“A Brief History of Time” was published by the famous physicist Stephen Hawking in the late 1980s. It covers major scientific breakthroughs that lead to our current comprehension of the universe, including Stephen Hawking’s work on black holes and the Big Bang.
Fundamental questions are asked, like: How did our universe begin and why? What is time, and how do we perceive it? Why do we even exist?
Here are my key takeaways:
Black holes are formed when gravity surpasses all other forces.
The uncertainty principle contradicts determinism and is central to modern physics.
The anthropic principle as a justification for the formation of life.
Let’s dive into each!
There are four forces in the universe: the electromagnetic force, the weak nuclear force, the strong nuclear force, and gravity. Combined, they describe how particles interact with each other, energy, matter, and mass.

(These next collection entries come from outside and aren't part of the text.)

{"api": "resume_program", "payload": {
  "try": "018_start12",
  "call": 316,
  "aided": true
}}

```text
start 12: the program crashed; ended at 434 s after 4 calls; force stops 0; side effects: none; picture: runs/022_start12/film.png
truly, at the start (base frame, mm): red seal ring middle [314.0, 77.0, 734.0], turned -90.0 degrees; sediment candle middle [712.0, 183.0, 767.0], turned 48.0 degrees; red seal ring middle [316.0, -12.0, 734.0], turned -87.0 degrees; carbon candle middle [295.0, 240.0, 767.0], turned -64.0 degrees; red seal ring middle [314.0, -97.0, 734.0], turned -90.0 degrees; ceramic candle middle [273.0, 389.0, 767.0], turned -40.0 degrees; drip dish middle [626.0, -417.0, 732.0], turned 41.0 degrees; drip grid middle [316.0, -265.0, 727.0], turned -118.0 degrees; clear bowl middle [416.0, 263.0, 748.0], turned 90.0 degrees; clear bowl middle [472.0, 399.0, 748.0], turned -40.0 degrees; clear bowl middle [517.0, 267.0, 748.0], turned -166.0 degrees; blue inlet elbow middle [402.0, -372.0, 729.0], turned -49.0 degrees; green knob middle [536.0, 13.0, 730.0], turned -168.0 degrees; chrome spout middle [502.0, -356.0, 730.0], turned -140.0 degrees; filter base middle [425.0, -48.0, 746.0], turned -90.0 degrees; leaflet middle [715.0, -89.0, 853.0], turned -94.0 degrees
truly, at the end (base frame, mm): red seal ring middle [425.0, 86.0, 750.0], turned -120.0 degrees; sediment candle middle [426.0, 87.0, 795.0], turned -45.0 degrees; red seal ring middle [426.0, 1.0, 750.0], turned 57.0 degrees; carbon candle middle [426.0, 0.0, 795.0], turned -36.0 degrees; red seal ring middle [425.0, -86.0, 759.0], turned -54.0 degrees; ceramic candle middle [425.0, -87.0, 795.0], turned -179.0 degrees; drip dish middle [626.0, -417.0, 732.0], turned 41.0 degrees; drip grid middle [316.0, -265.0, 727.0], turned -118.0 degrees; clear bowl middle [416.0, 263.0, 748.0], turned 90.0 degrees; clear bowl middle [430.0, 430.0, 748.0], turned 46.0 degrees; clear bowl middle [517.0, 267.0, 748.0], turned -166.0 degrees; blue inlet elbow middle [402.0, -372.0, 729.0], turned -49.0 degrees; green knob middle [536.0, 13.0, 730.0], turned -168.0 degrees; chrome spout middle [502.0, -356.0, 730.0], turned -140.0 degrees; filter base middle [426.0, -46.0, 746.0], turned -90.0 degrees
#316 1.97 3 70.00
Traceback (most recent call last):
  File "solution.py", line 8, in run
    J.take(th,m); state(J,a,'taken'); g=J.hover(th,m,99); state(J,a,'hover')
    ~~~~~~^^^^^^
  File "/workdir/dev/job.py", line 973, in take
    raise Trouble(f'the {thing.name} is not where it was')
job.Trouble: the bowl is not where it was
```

Among these forces, gravity is special. Some theories manage to convincingly unify the other three forces, but not gravity. Gravity is extremely weak compared to the others and can safely be ignored when looking at particle-scale situations. However, it is always attractive and can operate from any distance, making it overwhelmingly dominant in large-scale situations, like star systems.
The formation of black holes is one of those situations. As long as a star has “fuel to burn,” it can resist gravity that attempts to pull the star inward. When the star runs out of things to burn, it collapses. In certain cases, the gravity becomes so strong that it surpasses even the forces that separate atoms from each other and creates a point of infinite density: a singularity.
Hawking spent years studying the properties of black holes, culminating in the discovery that black holes, from which nothing—not even light—is supposed to escape, are emitting radiation. This radiation is now called Hawking radiation and has to do with the second principle of thermodynamics.
Today’s two main theories are Einstein’s Relativity and quantum physics. Both theories can only partially describe reality. Relativity describes large-scale events to a very high degree of precision, like the movement of stars or the GPS system. On the other hand, quantum physics describes particles and their interactions. To this day, these two theories are incompatible. Attempting to unify them leads to absurd results that are yet to be overcome.
Hawking’s work falls right in the middle: in black holes and during the formation of our universe, both gravitational forces and quantum effects are playing a major role. One of the core concepts of quantum physics is that it is not possible to know both the precise position and speed of a particle at the same time. This is called the uncertainty principle and is a fundamental limitation of what can be known. In fact, this principle is so important that it changed the meaning of scientific research, which is now described as “discovering truths within the bounds of the uncertainty principle.”
The principle invalidates determinism as it was originally formulated by Laplace. Knowing the initial conditions of a system as well as the rules that the system follows is not enough to predict its behavior. The behaviour is not random either, but rather follows a probabilistic model.
Discovering the laws of the universe is only part of the question. A deeper, more philosophical question is: Why? Why is the universe like this? Why is it so favorable to the development of life forms like us?
Universal constants, like the speed of light, the charge of an electron, or the mass of a neutron, need to have extremely precise values for our universe to exist. Any tiny change to these values would have catastrophic consequences, like leading to a quick implosion of the universe after the Big Bang or wouldn’t even make it possible for matter to be formed, let alone life.
So how lucky are we that these conditions are favorable in the first place? Were they carefully chosen by an all-knowing being? Are they the only possible values for these constants?
The anthropic principle states that since we are here to observe the universe, it is a requirement that the universe is favorable to life. It would not be possible for any observer to observe a universe improper to be observed.